RichardHightower avatar Oct 09 '15 04:10 RichardHightower

You don’t have to use request params.

(caps are for emphasis not yelling)

This will WORK:

/tools/dimensions/{toolId}
/tools/query/{toolId}

As long as you don’t have the same root URI, you can still use path variables.

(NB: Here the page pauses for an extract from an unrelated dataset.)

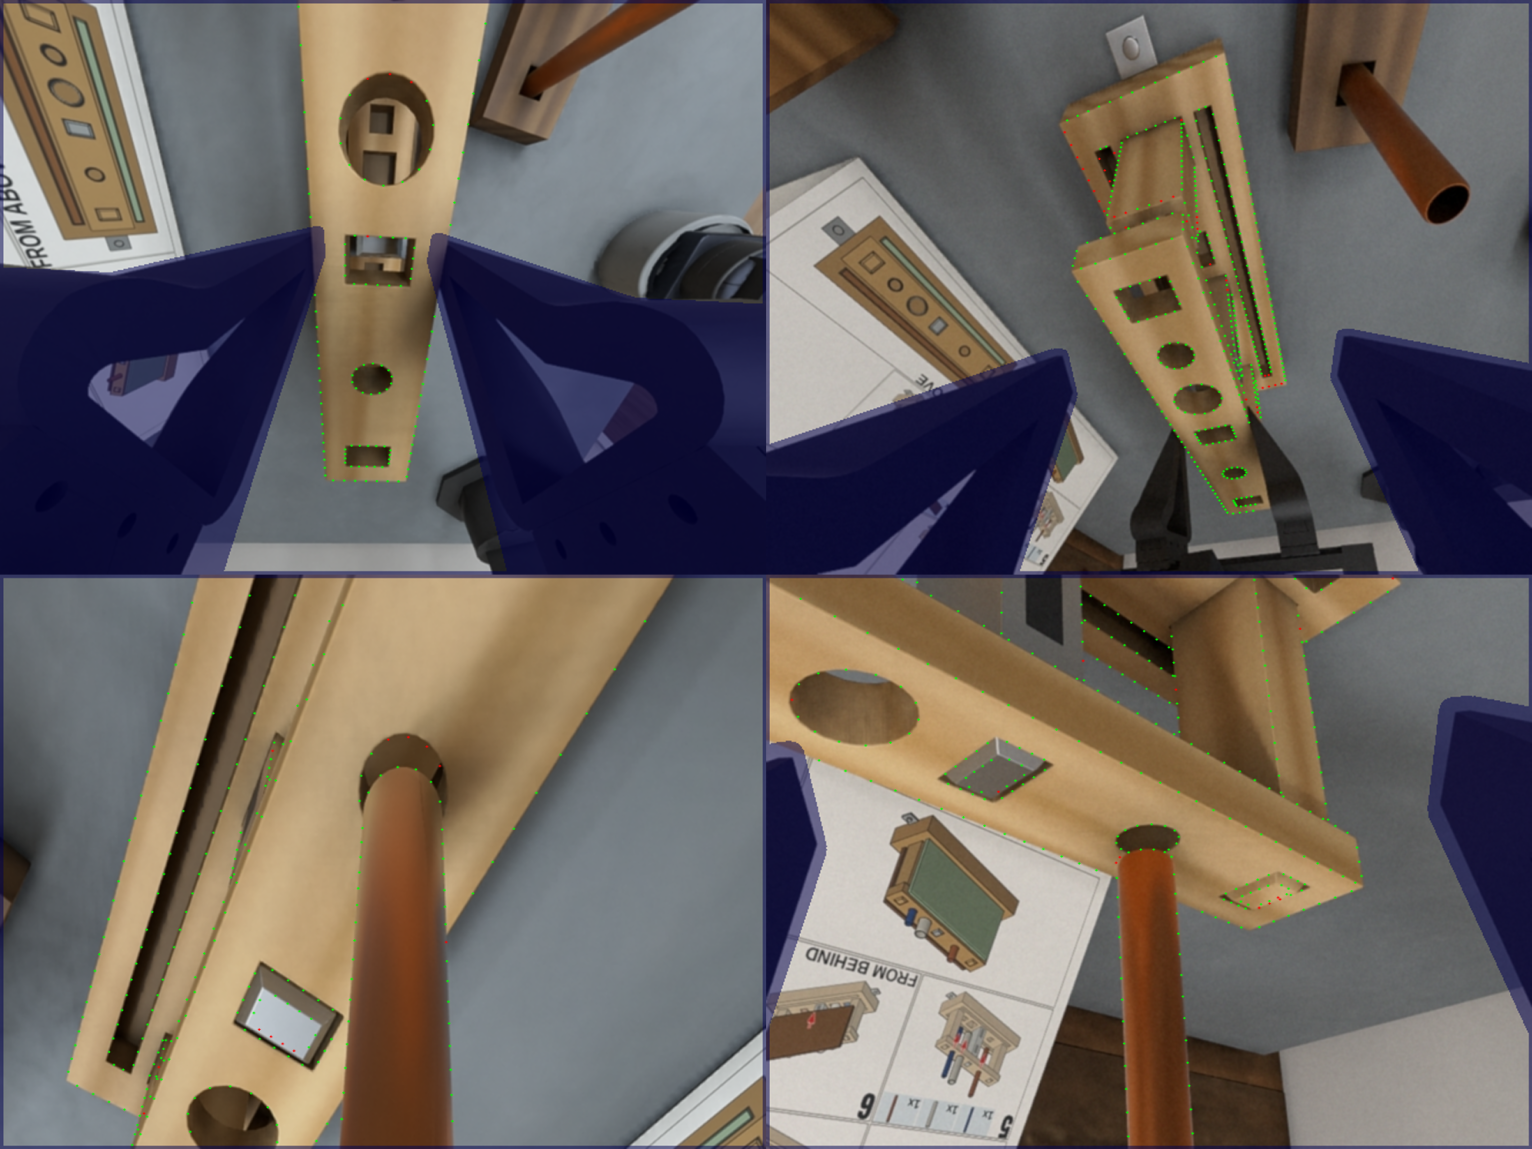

I use them all of the time.

This works:

/book/author/{authorid}/isbn/{isbn}

The above is fine.

You just can’t have both of these (NO WORKY):

/book/author/{authorid}/isbn/{isbn}
/book/author/{authorid}

The reason is I only use the root to determine uniqueness of the URI. Mostly for speed. But I could handle the other, but then I need to build a pre-parsed meta-data tree so I don’t have to parse the string each time to determine uniqueness. (Just more work.)

But you can have:

/book/author/{authorId}
/book/isbn/{isbn}
/book/isbn-author/{authorId}/{isbn}

as long as the ROOT is UNIQUE.

This is a limitation of the implementation, which has less limitations this my first version which I wrote in an hour after one of my best friends said why don’t you add path variable support and REST support (before that QBit just did WebSocket calls). I said it would be easy. Then I wrote the first version in an hour. It worked for about 80% of the cases. The second version took days. It gets me to around the 95% of cases. But yeah.. I need some improvement to get to this level of non-unique roots. I have not figure out a way to do it that is not so CPU intensive. I basically want to pre-parse everything up front, and then have very little logic or parsing done at runtime. It can be done, but it makes the logic a lot more complicated (it just takes time and unit tests).